Automated Compliance Evidence for GCP Workloads
Meeting compliance mandates like NIS2, SOC2 Type II, or ISO 27001 often involves significant manual effort in gathering audit evidence. This burden can divert engineering resources from core development tasks, creating another drag on velocity. runred.ai automates the generation of immutable audit evidence directly from your AppSec activities.
Every vulnerability discovery, contextual severity adjustment, exploit attempt, and fix verification is recorded and written as structured, immutable logs to Cloud Logging. This provides a complete, verifiable audit trail for your security posture. For example, an auditor can query Cloud Logging for specific events, such as gcloud logging read "resource.type=runred_audit AND protoPayload.methodName=vulnerabilities.fix_verified AND jsonPayload.vulnerability.cwe_id=CWE-89", to demonstrate that all SQL injection vulnerabilities have been identified and verifiably remediated.

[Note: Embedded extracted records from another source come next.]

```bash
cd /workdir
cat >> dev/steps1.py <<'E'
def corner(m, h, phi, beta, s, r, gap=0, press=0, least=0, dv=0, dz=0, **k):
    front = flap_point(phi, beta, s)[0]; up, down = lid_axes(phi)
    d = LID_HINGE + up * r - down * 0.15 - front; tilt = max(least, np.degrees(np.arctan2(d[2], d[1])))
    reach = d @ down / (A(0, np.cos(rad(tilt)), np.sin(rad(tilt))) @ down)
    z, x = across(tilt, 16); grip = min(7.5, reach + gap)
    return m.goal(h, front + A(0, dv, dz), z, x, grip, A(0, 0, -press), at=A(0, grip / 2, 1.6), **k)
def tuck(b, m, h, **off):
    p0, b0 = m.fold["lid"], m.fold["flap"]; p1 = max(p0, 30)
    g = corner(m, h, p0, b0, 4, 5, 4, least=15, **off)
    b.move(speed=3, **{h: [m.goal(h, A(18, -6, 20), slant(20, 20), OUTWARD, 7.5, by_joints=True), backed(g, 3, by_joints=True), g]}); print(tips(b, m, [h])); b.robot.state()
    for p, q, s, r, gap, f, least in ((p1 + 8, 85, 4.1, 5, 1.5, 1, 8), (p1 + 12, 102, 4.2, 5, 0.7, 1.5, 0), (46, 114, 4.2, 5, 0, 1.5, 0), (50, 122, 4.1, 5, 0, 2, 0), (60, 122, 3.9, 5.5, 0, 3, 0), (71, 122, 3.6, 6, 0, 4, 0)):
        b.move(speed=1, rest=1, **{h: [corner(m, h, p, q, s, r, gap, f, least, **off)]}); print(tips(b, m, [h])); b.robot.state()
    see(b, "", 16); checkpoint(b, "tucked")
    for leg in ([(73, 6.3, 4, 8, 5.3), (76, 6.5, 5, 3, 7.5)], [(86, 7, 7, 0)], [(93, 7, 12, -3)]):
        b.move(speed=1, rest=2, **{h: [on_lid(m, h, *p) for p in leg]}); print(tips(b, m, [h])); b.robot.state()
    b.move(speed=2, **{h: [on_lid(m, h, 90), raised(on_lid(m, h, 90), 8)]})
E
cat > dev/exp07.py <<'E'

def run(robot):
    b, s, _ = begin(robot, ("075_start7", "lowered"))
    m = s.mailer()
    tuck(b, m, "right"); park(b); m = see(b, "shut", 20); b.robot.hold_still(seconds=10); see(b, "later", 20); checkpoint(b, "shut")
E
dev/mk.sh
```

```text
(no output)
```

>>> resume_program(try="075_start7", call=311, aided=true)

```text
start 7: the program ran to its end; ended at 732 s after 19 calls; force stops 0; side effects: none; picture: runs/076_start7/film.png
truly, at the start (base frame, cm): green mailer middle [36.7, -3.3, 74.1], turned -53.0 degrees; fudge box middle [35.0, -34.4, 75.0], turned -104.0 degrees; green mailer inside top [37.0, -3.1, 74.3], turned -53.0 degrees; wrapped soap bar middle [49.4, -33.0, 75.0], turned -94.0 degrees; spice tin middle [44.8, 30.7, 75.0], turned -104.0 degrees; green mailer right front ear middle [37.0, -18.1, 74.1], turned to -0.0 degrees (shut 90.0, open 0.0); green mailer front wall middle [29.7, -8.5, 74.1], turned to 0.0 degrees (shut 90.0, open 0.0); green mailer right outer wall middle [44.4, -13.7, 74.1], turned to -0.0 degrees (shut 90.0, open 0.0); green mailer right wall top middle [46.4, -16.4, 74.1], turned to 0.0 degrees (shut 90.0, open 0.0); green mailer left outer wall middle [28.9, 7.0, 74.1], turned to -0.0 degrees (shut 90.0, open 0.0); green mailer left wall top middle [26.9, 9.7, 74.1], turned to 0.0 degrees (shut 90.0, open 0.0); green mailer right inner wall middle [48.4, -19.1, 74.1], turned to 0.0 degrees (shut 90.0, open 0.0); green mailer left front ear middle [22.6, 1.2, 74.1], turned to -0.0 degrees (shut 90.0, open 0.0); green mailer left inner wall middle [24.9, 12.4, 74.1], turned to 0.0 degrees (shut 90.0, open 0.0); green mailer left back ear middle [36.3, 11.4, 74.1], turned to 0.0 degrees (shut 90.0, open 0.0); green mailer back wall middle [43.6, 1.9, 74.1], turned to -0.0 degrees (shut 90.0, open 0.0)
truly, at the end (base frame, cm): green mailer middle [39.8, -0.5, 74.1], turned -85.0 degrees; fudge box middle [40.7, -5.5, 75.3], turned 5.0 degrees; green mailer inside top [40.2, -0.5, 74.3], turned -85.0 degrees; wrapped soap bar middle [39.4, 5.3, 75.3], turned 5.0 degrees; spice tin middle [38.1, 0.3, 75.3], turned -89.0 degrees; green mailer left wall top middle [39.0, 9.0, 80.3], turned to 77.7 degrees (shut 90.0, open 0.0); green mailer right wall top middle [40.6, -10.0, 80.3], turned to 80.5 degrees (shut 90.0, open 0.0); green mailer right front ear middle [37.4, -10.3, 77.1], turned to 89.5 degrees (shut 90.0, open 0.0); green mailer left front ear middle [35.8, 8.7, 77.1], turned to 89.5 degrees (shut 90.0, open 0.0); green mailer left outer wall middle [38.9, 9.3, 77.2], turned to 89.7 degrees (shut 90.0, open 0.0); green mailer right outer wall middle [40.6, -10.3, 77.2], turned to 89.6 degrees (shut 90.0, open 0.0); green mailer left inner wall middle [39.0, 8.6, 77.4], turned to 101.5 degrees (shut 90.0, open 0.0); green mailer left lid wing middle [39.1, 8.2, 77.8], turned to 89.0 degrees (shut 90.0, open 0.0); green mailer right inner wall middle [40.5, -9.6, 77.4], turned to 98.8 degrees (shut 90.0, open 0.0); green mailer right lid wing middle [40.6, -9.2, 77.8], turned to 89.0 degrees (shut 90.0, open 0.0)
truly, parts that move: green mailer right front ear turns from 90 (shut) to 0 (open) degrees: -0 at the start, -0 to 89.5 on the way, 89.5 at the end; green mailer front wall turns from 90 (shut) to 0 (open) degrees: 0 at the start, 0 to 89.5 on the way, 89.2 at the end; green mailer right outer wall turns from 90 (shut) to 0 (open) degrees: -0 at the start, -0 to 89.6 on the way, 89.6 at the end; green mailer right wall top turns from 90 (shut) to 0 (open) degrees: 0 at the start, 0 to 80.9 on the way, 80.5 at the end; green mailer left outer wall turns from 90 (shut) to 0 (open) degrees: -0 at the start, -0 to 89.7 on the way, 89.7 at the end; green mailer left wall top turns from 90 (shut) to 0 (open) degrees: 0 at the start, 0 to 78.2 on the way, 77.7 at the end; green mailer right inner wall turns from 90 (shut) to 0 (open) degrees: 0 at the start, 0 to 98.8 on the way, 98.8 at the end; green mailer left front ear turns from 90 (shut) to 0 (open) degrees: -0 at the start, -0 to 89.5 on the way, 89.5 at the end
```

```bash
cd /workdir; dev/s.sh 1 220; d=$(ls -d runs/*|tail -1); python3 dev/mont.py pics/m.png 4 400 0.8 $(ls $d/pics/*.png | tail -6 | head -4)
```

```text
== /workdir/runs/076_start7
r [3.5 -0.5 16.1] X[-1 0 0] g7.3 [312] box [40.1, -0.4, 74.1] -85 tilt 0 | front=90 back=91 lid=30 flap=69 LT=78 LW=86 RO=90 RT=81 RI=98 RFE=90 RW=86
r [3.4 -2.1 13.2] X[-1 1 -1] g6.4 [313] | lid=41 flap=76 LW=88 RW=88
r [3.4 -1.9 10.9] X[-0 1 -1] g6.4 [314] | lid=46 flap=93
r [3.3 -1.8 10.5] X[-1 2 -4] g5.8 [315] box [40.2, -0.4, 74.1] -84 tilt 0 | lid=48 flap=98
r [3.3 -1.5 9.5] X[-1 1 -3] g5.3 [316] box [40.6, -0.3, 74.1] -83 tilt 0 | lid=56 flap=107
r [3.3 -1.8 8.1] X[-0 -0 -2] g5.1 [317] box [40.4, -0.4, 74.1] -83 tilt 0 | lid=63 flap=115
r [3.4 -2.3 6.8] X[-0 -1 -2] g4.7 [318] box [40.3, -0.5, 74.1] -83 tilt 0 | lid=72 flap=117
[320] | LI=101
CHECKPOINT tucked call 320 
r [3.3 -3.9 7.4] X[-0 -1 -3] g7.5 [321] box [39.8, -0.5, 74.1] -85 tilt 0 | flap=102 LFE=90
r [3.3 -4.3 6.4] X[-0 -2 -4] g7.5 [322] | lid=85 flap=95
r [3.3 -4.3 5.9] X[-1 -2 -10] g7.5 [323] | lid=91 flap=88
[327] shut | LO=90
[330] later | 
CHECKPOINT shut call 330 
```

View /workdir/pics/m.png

By automating this evidence collection, runred.ai significantly reduces the overhead associated with compliance audits, freeing your engineering teams to focus on innovation while maintaining a strong security and compliance posture.
Frequently Asked Questions
How does runred.ai integrate with our existing CI/CD pipelines on GCP?
runred.ai integrates natively with Cloud Build, Cloud Source Repositories, and other GCP services. It can be configured as a build step or a triggered action, allowing automated scans and test generation to occur at pull request, commit, or deployment stages without requiring custom tooling.
What types of vulnerabilities does runred.ai detect?
runred.ai detects a broad range of application security vulnerabilities, including OWASP Top 10 categories like Injection (CWE-89), Broken Access Control (CWE-284), Cross-Site Scripting (CWE-79), and insecure deserialization (CWE-502), all contextualized with your GCP infrastructure.
How does runred.ai handle false positives?
By leveraging live GCP infrastructure context, runred.ai significantly reduces false positives. It adjusts vulnerability severity based on actual exposure and access, ensuring that findings are relevant and actionable. Additionally, the exploit-first test generation confirms the exploitability of a finding before it's presented for remediation.